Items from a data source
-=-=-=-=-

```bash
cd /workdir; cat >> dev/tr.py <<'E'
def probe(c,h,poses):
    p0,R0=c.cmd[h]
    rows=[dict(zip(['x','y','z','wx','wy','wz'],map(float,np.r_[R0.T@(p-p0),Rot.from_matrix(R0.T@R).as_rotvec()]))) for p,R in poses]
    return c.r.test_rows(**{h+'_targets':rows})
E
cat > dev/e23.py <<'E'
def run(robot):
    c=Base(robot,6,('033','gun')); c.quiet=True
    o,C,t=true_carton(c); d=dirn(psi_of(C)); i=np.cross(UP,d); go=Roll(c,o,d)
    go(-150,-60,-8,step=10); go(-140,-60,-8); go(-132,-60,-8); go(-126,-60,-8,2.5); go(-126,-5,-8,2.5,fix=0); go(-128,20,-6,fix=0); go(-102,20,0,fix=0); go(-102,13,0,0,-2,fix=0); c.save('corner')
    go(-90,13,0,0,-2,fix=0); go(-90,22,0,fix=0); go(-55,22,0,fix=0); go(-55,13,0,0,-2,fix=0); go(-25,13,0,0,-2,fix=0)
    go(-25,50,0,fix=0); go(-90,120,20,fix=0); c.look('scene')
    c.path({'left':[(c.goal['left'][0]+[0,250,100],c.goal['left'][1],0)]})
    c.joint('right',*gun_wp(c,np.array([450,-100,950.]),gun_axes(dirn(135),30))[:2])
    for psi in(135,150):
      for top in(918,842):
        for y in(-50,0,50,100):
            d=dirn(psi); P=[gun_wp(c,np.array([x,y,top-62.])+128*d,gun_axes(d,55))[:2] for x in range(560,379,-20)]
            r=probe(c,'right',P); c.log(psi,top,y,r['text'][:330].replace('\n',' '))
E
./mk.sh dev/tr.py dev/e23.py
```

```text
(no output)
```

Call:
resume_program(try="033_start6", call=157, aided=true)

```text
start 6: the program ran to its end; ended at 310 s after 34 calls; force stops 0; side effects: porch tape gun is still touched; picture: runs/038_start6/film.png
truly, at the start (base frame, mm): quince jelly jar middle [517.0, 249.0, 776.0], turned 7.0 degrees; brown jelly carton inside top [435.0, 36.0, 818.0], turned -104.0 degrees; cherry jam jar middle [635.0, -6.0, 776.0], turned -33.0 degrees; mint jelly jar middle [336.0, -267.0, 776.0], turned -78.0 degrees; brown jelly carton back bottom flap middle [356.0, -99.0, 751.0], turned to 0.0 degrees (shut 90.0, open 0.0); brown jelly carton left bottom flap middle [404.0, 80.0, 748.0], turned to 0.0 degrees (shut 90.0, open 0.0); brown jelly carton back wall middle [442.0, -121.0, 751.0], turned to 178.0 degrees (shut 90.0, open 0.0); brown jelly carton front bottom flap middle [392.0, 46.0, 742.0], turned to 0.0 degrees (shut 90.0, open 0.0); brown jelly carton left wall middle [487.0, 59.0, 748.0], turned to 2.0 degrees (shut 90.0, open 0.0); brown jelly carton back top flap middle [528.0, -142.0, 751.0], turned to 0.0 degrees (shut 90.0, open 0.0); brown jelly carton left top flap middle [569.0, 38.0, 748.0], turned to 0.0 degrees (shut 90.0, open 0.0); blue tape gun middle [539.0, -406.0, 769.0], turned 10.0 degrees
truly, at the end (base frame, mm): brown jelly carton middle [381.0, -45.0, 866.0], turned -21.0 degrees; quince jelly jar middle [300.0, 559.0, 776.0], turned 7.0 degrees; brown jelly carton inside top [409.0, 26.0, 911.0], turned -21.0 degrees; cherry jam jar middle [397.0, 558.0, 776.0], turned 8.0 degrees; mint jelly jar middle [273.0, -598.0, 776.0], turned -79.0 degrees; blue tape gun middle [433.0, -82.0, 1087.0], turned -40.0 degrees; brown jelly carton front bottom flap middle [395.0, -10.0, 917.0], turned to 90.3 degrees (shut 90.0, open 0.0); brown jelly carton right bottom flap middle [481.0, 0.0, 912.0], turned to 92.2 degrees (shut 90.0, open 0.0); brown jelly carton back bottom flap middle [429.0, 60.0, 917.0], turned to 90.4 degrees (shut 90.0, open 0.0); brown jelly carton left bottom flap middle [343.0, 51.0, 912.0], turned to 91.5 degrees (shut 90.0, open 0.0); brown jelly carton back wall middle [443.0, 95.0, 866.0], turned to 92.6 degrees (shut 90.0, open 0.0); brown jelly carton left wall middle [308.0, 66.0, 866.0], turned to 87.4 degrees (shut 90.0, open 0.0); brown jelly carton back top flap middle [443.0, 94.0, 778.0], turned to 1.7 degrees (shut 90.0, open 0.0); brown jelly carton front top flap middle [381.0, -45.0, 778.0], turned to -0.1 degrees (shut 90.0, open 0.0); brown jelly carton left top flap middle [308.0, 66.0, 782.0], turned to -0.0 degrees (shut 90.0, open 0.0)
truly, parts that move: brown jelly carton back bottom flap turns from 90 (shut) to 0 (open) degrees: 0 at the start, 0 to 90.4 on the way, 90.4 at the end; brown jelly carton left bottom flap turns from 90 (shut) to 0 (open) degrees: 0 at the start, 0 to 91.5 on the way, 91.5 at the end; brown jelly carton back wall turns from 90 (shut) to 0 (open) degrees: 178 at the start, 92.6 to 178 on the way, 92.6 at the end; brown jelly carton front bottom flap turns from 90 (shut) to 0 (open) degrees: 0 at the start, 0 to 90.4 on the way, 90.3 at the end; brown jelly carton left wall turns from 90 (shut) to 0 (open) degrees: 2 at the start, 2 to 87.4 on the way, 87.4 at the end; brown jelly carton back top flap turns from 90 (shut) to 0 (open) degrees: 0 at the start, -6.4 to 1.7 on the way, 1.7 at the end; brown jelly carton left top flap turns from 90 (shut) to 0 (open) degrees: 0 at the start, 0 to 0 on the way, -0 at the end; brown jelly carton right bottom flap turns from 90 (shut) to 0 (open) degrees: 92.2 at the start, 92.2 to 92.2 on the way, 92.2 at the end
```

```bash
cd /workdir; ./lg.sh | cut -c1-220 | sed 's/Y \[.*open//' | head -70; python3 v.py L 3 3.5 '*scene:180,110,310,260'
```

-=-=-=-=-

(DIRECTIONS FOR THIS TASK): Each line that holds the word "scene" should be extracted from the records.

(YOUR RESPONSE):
    go(-25,50,0,fix=0); go(-90,120,20,fix=0); c.look('scene')
cd /workdir; ./lg.sh | cut -c1-220 | sed 's/Y \[.*open//' | head -70; python3 v.py L 3 3.5 '*scene:180,110,310,260'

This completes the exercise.